Странно все же жить вместе в общей комнате, это напомнило им годы юности, их первое жилье на улице Фейантин. Студия Прюданс выходила на просторный сад, там было намного приятнее, чем у него. Да и вкус у нее всегда был получше, это опять же она нашла им квартиру, ту самую, где он вскоре умрет, вид на парк Берси не утратил своей красоты даже с приближением зимы. Время от времени он заставлял себя встать с кровати и перебирался на диван, он еще немного опасался пролежней, хотя понимал, что они, скорее всего, не успеют образоваться. Но большую часть времени он тихо сидел в постели, откинувшись на гору подушек. Иногда Прюданс поднималась наверх или шла за покупками, но, как правило, была рядом, он провожал ее взглядом, когда она входила-выходила из кухонного отсека или ванной комнаты. Иногда она расхаживала в одних стрингах, она была бесконечно счастлива показывать ему свою грудь и попу и бесконечно гордилась, что возбуждает его. Он и сам поразился, насколько это возбуждение неожиданно и даже нелепо, бессмысленно, гротескно, в некотором смысле почти неприлично и никак не вяжется с его представлением об умирании, но наш биологический вид, как выясняется, преследует свои собственные цели, совершенно не сообразуясь с целью отдельных особей; однако он не исключает нежность и даже способствует ей, так что сексуальное наслаждение, если посмотреть на него под другим углом, оказывается просто следствием нежности. А вот что потеряло уже всякое значение, так это слова; они по целым дням иногда не разговаривали друг с другом.
В начале следующей недели он отправился на последнюю встречу с Дюпоном. Он не заходил к нему в кабинет с начала лечения, то есть уже месяца три. На этот раз он сел в вольтеровское кресло, стоявшее у стола, тут оказалось намного симпатичнее, чем в его воспоминаниях, он и забыл, что окно выходит в небольшой садик. Наверное, и правда тяжело умирать весной, но ему не стоит волноваться, не факт даже, что он продержится до зимы, хорошо бы, кстати, у Дюпона уточнить.
Приступы усталости, значит; Дюпон вроде бы удивился. При этом анемии у него не было, хотя это один из классических побочных эффектов, но нет, ничего такого, анализ крови почти в норме.
– Вы отдаете себе отчет, что еще похудели? – спросил он наконец.

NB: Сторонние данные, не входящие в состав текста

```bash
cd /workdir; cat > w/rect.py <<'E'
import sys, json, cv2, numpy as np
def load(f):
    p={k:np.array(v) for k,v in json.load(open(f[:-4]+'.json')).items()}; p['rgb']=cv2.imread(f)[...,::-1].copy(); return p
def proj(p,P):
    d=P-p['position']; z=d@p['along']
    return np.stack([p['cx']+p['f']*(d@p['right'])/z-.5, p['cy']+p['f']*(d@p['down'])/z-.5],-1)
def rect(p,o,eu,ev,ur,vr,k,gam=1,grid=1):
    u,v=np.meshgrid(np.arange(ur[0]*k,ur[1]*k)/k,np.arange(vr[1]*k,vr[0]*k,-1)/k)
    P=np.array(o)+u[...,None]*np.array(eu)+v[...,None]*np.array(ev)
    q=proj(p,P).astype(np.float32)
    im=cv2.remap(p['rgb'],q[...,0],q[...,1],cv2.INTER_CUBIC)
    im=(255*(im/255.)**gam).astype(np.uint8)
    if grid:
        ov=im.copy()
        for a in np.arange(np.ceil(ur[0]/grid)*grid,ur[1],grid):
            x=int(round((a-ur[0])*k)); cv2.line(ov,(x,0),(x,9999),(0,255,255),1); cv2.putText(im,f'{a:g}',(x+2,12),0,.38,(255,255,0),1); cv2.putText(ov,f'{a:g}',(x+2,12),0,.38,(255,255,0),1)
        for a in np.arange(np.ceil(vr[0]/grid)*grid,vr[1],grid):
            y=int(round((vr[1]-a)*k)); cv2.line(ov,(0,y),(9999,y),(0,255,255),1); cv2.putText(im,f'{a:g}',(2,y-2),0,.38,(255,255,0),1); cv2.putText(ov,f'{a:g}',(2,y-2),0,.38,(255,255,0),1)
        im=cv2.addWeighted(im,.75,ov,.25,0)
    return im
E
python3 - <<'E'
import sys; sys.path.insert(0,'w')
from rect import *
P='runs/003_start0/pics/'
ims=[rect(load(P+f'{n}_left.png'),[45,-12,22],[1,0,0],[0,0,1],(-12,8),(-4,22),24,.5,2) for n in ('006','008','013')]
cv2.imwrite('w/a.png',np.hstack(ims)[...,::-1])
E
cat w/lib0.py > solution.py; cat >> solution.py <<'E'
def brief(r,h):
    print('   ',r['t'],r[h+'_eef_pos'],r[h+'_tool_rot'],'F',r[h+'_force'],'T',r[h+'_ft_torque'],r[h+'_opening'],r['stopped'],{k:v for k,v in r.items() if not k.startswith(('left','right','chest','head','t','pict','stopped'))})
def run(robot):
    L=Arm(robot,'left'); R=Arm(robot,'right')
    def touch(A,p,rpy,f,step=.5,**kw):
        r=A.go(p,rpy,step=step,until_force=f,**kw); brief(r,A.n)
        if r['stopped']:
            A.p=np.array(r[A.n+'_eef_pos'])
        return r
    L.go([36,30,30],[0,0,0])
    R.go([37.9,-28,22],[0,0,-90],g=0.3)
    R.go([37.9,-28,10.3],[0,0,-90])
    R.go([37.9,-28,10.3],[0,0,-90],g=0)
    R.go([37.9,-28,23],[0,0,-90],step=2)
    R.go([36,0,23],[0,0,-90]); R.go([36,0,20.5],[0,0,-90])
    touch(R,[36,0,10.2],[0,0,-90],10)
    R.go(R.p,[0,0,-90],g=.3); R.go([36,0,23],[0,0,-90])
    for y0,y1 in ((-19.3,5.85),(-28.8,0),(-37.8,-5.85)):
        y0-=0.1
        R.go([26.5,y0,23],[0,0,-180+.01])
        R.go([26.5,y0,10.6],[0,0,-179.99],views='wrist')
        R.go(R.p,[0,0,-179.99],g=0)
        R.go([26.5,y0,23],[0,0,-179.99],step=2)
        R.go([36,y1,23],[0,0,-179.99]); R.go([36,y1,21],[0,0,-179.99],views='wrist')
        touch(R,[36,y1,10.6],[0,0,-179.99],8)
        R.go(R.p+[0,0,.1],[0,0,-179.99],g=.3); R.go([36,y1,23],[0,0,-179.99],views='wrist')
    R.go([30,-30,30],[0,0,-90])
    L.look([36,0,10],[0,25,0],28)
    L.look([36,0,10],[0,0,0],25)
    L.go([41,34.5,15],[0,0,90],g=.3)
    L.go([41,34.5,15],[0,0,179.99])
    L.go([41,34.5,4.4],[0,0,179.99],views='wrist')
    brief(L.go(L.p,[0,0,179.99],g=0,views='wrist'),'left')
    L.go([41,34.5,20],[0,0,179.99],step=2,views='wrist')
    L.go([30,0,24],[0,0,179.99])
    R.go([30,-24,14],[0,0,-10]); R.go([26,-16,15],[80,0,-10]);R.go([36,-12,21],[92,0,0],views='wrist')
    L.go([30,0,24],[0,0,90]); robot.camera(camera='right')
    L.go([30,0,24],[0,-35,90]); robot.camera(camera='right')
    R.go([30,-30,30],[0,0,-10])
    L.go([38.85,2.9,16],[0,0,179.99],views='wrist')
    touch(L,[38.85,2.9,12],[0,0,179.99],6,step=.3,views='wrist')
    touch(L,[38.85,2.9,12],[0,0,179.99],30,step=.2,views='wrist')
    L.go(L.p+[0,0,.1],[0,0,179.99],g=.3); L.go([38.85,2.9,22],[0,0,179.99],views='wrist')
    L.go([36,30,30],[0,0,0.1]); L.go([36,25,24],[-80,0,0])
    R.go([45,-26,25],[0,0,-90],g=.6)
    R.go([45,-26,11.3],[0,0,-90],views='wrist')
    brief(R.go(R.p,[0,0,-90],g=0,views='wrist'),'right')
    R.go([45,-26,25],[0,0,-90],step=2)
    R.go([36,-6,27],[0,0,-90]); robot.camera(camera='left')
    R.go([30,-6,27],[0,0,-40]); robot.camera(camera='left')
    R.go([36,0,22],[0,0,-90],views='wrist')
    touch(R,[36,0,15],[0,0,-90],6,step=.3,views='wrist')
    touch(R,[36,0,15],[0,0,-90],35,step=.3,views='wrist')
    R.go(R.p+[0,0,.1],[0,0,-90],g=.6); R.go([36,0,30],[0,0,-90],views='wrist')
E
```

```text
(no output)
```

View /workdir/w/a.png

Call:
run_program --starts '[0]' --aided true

Опухоль потребляет много энергии и будет потреблять еще больше, поэтому ему надо заставлять себя есть. Ведь тошнота, в общем, его уже не беспокоит? Поль подтвердил, что не беспокоит.
– Ну и чудно, – сказал Дюпон, – питайтесь как следует, и все будет хорошо, приступы усталости пройдут.
Он и так много ест, возразил Поль, и к тому же самые что ни на есть калорийные продукты: полные тарелки картофельного пюре с растопленным маслом, жирные сыры, такие, как, например, брийа-саварен и маскарпоне; однако весы подтвердили – он потерял еще два килограмма со времени своего последнего визита.
Дюпон позвонил по внутреннему номеру и попросил немедленно провести КТ. Вернувшись из рентгенологического кабинета, Поль подождал несколько минут, Дюпон в промежутке принял другого пациента; затем он пригласил его войти и сесть и, мельком взглянув на снимок, отложил его. Наверное, уже пора, сказал он напоследок, попросить жену проводить все время с ним. Он даст ему также телефон медицинских услуг на дому, они приезжают в течение десяти минут.
Он со вздохом взял свою папку, вид у него был усталый, он попытался, явно через силу, сосредоточиться на каких-то страницах и заговорил уверенным тоном:
– Что касается химии и иммунотерапии, я ничего менять не буду; вот только опухоль может стать более болезненной в ближайшие недели; я пропишу вам морфий. Смеси севредола и скенана перорально хватит, я полагаю; по идее, боли не должны быть уж очень сильными. Я не думаю, что есть необходимость устанавливать морфиновую помпу на дому; но, разумеется, если я ошибаюсь и вам станет хуже, немедленно звоните. К тому же ваша жена любит вас.
Он внезапно умолк, лицо его застыло, и он покраснел: какое все же трогательное, чуть ли не тревожное зрелище внезапно покрасневший суровый лысый мужик лет пятидесяти.
– Извините, – пробормотал он, – я не должен был это говорить, ваша личная жизнь меня, естественно, не касается.
– Ну что вы, – мягко сказал Поль, – продолжайте, я не так уж дорожу приватностью.